KPAI: Tak Ada Bangsa yang Besar Tanpa Peran Guru

JAKARTA – Ketua Komisi Perlindungan Anak Indonesia (KPAI) Susanto mengatakan guru dengan peradaban masa depan tak dapat dipisahkan. Menurutnya, sebuah bangsa tak dapat menjadi besar tanpa peran guru.

“Kondisi guru saat ini akan menghasilkan potret anak bangsa 15 tahun, hingga ratusan tahun ke depan. Muliakan guru, agar namanya tetap harum. Karena, tak ada bangsa yang besar tanpa peran seorang guru,” kata Susanto lewat keterangan tertulisnya, Kamis (23/11/2017).

Menurutnya, jika Indonesia serius mengelola guru, secara tidak langsung kualitas generasi bangsa sedang dipersiapkan. Memperhatikan keadaan guru, lanjutnya, ialah investasi besar untuk mencetak kehandalan anak negeri.

“Investasi pada masa depan, (ialah) investasi pada guru. Guru adalah investasi untuk masa depan anak untuk negara,” ujarnya.

Peningkatan kesejahteraan sudah dapat dialami, salah satunya oleh guru PNS di DKI Jakarta. Meski deimikan, masih banyak pula guru honorer dan guru di sekolah swasta yang masih harus berjuang keras.

Mereka masih bersusah payah mendidik anak terutama di pelosok desa, jauh dari peradaban, bahan ajar terbatas, sumber pengetahuan minim, ditambah upah yang tak sebanding dengan perjuangannya mendidik anak negeri. Susanto berpendapat guru-guru tersebut juga mesti mendapatkan perhatian.

“Bayangkan, saat ini masih ada guru yang pekerjaannya begitu mulia, digaji Rp 200 – 350 ribu per bulan. Tetapi nafas perjuangannya untuk mendidik anak tak padam. Belum tahu pasti, mengapa guru-guru ini tetap betah mengabdi, di tengah biaya hidup yang tidak ringan. Yang pasti, dedikasi guru-guru ini sangat besar bagi anak bangsa,” tuturnya.

Susanto mengatakan, hal tersebut jadi tantangan mewujudkan guru ramah anak. Menurutnya, faktor terbesar mewujudkan guru ramah anak ialah kualitas cara berpikir.

Lemahnya ekonomi guru juga berdampak pada performa guru Indonesia.
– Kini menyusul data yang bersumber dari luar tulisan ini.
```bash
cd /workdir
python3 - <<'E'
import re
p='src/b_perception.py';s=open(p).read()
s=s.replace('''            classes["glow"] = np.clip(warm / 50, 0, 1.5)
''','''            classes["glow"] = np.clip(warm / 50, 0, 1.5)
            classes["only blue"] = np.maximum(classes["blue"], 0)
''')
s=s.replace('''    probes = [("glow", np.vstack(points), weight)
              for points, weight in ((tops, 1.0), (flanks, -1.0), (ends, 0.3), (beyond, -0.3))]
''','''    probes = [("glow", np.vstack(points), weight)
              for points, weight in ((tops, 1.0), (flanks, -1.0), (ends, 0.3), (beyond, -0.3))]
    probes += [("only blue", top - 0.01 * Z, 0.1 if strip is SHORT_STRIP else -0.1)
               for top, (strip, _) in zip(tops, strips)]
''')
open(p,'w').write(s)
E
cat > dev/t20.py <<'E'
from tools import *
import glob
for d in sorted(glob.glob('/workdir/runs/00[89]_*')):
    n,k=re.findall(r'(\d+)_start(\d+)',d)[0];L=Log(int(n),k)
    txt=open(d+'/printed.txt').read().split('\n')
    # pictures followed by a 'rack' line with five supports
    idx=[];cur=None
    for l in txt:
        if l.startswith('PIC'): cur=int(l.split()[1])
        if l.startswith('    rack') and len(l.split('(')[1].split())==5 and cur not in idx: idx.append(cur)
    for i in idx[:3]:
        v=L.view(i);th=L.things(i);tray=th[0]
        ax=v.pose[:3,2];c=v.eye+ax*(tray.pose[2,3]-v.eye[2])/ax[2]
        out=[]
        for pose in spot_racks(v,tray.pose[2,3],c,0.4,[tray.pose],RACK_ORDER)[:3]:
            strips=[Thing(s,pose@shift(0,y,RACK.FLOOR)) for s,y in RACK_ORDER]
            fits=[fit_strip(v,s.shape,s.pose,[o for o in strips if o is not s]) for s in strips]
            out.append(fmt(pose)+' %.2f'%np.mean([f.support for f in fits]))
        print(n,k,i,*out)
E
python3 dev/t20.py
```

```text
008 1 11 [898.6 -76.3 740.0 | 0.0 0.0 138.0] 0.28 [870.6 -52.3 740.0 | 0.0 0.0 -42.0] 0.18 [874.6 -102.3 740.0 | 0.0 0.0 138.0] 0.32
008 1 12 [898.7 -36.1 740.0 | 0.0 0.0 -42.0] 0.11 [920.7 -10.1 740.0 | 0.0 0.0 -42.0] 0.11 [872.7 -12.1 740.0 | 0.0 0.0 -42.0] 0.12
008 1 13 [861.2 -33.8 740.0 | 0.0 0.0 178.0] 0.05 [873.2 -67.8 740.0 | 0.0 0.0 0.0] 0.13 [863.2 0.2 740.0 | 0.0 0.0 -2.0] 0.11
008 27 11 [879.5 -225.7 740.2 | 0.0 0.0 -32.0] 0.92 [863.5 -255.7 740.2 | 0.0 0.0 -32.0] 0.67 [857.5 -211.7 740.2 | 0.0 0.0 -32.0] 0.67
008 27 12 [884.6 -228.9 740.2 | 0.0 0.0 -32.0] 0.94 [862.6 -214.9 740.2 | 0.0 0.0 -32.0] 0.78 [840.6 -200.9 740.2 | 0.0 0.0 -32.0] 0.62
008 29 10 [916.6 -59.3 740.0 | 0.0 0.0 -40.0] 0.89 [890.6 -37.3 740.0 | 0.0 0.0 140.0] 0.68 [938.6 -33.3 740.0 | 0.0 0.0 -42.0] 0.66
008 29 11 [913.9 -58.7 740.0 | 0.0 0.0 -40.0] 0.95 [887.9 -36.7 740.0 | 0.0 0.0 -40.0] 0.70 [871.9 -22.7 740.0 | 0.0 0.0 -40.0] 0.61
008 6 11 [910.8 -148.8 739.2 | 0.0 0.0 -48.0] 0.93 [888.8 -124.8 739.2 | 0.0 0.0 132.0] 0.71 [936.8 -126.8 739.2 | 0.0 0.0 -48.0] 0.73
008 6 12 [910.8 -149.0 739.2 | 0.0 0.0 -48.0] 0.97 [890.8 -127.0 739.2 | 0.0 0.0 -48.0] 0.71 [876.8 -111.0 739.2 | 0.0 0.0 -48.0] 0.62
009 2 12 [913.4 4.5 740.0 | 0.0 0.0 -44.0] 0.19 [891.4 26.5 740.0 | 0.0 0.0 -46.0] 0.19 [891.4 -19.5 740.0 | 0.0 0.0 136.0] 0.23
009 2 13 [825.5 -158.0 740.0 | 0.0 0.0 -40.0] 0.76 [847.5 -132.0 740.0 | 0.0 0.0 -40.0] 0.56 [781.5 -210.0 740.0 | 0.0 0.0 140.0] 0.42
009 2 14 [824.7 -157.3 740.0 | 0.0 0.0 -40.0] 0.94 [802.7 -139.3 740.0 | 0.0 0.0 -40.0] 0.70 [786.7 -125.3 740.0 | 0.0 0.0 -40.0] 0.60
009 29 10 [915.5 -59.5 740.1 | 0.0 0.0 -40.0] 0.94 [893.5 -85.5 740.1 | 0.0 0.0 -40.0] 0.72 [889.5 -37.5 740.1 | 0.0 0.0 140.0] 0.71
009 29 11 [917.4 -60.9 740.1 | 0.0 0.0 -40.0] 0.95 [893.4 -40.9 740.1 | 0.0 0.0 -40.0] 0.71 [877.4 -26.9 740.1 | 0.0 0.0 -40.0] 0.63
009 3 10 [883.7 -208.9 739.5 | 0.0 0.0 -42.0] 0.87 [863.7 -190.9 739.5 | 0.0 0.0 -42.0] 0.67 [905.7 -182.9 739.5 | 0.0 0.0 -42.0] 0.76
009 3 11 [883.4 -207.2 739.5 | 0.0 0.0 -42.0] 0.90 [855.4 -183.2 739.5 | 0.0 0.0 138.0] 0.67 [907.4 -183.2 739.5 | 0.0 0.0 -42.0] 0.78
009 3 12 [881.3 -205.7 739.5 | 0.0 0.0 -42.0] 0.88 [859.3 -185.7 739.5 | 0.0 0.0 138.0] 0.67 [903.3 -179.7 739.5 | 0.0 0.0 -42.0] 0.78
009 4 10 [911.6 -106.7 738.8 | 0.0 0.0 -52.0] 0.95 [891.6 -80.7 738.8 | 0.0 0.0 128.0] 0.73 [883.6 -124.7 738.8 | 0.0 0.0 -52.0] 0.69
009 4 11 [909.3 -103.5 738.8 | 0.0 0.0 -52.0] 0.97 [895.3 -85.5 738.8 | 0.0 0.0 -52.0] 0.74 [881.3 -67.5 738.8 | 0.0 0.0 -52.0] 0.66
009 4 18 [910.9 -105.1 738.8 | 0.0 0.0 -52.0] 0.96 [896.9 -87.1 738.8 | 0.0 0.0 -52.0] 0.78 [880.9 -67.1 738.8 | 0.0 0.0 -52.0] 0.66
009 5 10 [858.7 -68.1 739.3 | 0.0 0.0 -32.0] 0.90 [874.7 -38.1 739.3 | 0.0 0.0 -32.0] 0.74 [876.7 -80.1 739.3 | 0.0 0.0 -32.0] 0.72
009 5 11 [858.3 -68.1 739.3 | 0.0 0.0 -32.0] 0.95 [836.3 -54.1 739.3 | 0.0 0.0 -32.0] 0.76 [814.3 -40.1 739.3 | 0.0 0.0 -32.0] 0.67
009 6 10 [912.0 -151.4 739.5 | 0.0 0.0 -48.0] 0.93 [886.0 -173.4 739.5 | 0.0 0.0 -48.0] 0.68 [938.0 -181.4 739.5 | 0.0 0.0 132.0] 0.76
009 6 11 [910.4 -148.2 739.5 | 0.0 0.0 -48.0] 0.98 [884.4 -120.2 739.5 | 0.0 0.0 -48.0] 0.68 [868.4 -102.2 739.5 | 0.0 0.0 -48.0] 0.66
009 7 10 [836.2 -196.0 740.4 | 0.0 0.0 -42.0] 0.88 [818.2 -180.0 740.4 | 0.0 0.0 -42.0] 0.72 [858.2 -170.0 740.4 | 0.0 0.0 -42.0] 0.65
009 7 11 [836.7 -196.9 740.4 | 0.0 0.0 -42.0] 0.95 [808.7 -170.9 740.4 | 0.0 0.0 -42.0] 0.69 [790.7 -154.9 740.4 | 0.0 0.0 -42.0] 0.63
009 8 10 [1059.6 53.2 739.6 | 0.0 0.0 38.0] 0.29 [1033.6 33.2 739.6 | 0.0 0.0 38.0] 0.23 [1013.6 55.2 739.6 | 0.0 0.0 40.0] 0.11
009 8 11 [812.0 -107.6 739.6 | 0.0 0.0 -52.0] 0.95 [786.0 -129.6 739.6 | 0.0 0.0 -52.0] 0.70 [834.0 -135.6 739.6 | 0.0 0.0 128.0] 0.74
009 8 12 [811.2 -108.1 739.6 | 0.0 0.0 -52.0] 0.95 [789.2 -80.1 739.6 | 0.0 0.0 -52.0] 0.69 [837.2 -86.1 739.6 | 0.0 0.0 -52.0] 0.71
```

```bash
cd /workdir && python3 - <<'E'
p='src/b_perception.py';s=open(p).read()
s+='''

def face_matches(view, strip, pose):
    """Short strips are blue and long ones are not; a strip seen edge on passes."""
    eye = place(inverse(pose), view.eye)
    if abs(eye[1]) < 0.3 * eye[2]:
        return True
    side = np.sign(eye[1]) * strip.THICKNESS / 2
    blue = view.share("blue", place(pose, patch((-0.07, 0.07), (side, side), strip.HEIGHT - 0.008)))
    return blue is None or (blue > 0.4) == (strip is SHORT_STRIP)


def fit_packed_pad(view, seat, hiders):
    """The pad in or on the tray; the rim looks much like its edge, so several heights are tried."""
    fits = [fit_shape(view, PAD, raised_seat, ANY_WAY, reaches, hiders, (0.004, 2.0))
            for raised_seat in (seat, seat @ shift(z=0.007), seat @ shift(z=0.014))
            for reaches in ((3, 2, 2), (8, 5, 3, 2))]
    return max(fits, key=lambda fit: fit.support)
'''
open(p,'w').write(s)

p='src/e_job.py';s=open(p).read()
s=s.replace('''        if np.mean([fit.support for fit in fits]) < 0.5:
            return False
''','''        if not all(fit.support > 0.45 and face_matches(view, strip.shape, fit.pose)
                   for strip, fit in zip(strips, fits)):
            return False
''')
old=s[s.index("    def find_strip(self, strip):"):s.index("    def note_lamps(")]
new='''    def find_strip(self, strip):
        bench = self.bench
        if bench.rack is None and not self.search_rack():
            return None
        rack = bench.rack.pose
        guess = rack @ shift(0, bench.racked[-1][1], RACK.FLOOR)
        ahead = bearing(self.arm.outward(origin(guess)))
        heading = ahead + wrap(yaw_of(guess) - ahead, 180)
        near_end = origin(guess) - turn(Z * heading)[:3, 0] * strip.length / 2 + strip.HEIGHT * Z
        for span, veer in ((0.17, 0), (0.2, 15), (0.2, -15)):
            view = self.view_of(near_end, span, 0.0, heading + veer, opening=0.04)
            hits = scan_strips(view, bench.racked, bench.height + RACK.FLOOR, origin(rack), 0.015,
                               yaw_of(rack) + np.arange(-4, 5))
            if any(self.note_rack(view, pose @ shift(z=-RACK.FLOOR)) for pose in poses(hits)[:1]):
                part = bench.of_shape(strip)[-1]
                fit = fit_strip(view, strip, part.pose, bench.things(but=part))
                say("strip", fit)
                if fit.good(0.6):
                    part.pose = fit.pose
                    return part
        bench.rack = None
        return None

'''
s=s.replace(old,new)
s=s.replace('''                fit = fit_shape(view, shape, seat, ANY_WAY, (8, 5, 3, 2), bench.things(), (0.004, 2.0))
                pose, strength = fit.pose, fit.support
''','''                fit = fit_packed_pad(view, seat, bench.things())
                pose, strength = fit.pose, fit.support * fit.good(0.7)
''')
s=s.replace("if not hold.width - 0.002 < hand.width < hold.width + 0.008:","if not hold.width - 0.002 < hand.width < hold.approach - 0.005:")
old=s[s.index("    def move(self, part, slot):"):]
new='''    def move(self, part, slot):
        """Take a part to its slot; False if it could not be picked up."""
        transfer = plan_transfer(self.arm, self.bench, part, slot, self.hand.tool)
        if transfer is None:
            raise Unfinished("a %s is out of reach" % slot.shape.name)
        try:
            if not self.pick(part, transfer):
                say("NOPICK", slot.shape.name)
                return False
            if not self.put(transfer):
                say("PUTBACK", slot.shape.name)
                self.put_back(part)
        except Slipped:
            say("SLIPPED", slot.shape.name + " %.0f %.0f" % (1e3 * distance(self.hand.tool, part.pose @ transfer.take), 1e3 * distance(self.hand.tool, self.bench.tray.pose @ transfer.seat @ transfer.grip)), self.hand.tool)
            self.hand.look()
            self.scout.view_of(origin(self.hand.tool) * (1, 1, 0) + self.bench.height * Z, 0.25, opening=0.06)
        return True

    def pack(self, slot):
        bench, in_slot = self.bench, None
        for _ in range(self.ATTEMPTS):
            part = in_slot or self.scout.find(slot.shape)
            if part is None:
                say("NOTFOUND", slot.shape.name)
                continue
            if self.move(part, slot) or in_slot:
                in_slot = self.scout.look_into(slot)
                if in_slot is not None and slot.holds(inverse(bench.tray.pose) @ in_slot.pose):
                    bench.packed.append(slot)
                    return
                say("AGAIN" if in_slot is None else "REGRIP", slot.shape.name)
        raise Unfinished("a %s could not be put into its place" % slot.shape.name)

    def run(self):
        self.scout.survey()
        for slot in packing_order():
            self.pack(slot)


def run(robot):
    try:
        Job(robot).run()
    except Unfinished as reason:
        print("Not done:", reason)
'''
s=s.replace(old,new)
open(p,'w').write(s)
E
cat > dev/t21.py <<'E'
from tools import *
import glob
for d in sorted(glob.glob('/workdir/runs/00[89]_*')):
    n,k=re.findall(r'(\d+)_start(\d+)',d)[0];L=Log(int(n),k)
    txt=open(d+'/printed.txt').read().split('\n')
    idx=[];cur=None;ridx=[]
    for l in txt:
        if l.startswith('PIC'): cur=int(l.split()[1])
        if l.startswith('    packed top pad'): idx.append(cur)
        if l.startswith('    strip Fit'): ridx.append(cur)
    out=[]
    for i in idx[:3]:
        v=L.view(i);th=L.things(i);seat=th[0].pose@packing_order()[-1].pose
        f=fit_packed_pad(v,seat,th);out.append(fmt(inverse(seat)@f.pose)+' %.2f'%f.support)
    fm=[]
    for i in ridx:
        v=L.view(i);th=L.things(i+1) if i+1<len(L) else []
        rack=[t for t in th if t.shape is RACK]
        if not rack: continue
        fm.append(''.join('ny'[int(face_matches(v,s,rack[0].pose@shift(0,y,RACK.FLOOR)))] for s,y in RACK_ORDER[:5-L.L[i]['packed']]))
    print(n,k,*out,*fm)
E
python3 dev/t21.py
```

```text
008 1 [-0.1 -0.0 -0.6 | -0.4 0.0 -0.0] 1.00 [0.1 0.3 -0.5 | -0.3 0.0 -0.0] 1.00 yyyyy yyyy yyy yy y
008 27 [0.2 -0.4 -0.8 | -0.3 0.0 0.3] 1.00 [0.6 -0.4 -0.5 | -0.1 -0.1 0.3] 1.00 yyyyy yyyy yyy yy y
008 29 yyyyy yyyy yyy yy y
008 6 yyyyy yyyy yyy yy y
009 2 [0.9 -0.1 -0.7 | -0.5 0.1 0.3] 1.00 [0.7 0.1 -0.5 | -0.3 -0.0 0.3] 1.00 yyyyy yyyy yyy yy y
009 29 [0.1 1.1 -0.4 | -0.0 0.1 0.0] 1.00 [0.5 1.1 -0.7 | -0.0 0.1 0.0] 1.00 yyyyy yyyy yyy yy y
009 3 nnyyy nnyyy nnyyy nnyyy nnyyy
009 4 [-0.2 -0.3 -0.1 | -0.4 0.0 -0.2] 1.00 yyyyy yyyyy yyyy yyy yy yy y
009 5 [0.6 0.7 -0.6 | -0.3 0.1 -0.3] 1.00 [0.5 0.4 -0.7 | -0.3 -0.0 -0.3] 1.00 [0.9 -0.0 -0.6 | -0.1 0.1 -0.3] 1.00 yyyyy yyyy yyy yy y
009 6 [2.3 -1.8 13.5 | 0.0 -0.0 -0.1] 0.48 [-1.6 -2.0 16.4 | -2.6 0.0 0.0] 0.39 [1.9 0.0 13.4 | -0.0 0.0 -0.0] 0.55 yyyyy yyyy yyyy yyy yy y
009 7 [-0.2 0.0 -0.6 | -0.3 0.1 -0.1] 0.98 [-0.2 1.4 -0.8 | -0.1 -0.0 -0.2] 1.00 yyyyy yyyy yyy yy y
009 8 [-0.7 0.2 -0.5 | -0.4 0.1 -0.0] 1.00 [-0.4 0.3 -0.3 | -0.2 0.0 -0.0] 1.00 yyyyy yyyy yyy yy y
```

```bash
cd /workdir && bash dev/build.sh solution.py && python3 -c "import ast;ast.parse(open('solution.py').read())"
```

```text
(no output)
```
Hal ini berpotensi melemahkan kualitas anak bangsa ke depan.

“Problem anak semakin kompleks, seiring dengan pesatnya perkembangan teknologi dan informasi yang tak terbendung. Bullying, kejahatan pornografi, trafficking, kejahatan berbasis cyber bahkan radikalisme telah menjadi penyakit baru yang jika guru tak mampu mendeteksi dan mencegah,” ungkapnya.